Archaeologists are examining a handprint from over 60,000 years ago found in the Maltravieso cave in western Spain.
Caceres, Spain [Shutterstock]
Caceres, Spain [Shutterstock]

Archaeologists are examining a handprint from over 60,000 years ago found in the Maltravieso cave in western Spain. They attribute it to Neanderthals.

The research is being conducted by a team of archaeologists from the autonomous community of Extremadura, in western Spain. The region's cultural department reported that the discovery was made in the first quarter of this year in the lower part of the Maltravieso cave, near the town of Caceres.

The regional cultural department called the site "one of the most important for the study of cave art in Europe during the Paleolithic era."

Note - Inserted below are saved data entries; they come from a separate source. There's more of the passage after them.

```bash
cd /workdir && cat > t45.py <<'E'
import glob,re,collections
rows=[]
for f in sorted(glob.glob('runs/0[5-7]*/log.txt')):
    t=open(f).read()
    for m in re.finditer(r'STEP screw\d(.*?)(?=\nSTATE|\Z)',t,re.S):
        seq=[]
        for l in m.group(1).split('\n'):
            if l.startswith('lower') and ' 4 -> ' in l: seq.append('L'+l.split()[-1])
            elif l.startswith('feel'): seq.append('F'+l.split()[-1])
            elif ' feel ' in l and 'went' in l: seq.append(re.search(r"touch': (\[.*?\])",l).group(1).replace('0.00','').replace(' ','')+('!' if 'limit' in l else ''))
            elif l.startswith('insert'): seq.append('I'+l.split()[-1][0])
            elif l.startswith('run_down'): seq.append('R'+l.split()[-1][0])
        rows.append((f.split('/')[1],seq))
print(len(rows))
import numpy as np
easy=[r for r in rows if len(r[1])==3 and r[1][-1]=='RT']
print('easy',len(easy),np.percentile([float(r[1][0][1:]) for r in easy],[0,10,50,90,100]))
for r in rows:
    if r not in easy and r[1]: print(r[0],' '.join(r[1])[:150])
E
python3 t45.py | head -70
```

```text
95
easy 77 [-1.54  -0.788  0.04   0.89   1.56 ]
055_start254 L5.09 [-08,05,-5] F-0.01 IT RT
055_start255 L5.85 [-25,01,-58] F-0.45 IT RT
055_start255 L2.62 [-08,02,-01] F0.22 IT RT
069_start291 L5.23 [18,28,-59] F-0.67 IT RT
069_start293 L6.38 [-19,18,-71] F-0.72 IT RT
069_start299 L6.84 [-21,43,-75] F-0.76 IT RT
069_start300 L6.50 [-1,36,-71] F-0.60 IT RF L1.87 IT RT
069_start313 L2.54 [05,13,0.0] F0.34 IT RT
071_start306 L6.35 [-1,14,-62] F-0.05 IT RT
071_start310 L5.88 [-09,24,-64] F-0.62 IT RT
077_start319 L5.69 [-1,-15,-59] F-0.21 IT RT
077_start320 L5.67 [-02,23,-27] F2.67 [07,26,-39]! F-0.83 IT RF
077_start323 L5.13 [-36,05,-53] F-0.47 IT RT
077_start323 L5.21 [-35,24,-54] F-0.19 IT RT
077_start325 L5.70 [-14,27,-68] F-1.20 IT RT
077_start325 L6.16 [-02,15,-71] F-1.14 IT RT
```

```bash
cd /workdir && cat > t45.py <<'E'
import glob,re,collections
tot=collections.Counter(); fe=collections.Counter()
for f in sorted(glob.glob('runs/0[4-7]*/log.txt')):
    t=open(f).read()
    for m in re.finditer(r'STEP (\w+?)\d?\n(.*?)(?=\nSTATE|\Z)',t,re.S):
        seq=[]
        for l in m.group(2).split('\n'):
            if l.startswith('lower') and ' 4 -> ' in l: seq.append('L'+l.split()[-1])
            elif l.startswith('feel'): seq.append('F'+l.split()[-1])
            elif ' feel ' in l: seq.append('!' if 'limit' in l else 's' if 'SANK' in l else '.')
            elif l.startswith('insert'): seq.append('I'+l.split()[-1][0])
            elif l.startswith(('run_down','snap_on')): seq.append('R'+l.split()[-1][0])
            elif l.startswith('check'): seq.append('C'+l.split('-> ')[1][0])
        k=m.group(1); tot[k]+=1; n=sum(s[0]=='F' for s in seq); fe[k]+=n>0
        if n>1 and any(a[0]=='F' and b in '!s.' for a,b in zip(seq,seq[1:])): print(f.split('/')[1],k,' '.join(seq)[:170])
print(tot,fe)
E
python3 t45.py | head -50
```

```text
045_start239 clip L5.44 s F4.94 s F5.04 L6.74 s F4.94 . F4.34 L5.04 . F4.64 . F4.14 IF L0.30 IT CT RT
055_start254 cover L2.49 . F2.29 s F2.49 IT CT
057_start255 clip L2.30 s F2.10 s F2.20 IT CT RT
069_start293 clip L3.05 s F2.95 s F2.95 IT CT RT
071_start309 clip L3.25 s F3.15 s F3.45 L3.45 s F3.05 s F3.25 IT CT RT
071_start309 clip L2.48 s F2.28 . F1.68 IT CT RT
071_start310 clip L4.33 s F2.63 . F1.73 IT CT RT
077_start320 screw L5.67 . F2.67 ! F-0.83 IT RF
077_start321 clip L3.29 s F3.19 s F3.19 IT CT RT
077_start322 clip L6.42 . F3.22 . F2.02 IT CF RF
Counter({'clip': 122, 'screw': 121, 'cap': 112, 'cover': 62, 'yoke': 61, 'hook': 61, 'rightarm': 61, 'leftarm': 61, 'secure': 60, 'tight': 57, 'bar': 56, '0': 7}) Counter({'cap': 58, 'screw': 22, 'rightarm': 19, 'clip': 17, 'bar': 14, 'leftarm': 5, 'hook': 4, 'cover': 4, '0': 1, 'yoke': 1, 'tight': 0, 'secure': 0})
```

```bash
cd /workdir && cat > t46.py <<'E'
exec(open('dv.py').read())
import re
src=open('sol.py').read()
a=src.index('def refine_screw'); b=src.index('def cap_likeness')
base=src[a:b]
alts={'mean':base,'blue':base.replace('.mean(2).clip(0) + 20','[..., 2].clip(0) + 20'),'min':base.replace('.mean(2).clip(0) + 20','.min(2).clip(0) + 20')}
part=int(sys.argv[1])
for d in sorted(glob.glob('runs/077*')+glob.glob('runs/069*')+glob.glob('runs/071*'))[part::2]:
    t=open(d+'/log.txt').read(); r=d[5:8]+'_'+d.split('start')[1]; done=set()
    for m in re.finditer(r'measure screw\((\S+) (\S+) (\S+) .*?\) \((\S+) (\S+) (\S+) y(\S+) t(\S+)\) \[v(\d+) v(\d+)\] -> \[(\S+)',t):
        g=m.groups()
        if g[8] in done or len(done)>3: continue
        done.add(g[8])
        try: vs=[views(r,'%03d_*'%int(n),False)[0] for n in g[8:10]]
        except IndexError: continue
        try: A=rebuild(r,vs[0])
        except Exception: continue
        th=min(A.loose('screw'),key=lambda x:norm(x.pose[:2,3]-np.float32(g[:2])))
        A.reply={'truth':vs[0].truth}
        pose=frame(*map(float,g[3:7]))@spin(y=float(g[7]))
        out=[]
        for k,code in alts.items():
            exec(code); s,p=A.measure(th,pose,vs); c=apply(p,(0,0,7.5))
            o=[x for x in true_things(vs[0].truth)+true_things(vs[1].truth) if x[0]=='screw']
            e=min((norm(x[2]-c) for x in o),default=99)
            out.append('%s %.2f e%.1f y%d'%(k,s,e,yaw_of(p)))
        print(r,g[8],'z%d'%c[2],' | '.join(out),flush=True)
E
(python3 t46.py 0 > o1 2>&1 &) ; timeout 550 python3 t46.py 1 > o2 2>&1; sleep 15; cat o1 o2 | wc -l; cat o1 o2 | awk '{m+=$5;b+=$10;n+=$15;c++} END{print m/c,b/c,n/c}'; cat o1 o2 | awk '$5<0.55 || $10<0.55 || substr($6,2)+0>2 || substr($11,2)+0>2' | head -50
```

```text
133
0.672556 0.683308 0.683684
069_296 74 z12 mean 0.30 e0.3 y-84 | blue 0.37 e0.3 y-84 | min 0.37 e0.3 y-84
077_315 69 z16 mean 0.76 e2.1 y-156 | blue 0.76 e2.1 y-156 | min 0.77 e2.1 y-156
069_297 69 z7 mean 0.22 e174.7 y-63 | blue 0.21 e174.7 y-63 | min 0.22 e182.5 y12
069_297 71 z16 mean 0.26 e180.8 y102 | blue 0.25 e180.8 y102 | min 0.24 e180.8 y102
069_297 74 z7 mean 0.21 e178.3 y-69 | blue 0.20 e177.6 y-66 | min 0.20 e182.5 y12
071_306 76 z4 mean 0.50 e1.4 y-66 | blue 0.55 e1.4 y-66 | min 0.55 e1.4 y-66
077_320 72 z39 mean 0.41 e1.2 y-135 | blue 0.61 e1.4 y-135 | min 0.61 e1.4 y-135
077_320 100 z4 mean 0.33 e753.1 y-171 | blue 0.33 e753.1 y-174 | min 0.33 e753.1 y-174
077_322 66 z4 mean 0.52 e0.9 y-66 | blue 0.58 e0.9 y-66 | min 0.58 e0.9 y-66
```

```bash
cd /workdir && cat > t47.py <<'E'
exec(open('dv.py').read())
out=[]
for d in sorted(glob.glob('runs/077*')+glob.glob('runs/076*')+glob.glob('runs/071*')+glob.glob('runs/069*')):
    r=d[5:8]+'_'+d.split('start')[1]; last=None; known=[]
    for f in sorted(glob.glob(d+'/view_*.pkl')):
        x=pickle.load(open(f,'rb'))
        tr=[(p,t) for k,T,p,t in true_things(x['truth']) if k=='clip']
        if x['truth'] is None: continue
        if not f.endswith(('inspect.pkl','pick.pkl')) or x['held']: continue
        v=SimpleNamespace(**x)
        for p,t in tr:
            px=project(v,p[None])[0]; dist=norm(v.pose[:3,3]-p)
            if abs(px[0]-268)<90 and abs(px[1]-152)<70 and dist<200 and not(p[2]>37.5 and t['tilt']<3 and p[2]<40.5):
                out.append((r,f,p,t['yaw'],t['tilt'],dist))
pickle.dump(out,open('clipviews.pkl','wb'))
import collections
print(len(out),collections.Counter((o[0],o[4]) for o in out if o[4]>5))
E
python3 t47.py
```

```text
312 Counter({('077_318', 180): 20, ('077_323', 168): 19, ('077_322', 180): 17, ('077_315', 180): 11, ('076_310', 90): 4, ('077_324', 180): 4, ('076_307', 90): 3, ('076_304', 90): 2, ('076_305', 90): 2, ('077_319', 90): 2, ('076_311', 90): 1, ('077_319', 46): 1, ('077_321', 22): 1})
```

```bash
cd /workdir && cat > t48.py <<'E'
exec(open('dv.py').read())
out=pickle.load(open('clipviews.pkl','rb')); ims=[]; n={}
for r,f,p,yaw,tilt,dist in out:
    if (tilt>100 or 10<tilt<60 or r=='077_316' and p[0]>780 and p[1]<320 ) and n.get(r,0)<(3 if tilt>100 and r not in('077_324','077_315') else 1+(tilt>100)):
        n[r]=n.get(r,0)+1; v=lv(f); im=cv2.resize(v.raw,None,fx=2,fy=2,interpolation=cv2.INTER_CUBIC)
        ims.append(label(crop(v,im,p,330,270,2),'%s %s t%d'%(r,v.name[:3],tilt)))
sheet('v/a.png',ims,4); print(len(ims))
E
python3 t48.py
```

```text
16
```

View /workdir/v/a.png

Local authorities remind us that in the past various traces of human presence and their iconographic works were found in the same cave. They were found there, among others, paintings depicting animal figures, as well as symbols: dots, triangles, disks and lines.

The new discovery is a handprint - another one discovered in the Maltravieso cave in recent years, which confirms the "symbol representation abilities of Neanderthals."

In total, over 60 types of various paintings of figures and symbols painted on the walls of the cave by ancient people have been found there.

The accidentally discovered handprint - according to archaeologists - is relatively small, which is why it has been suggested that it could have belonged to a child.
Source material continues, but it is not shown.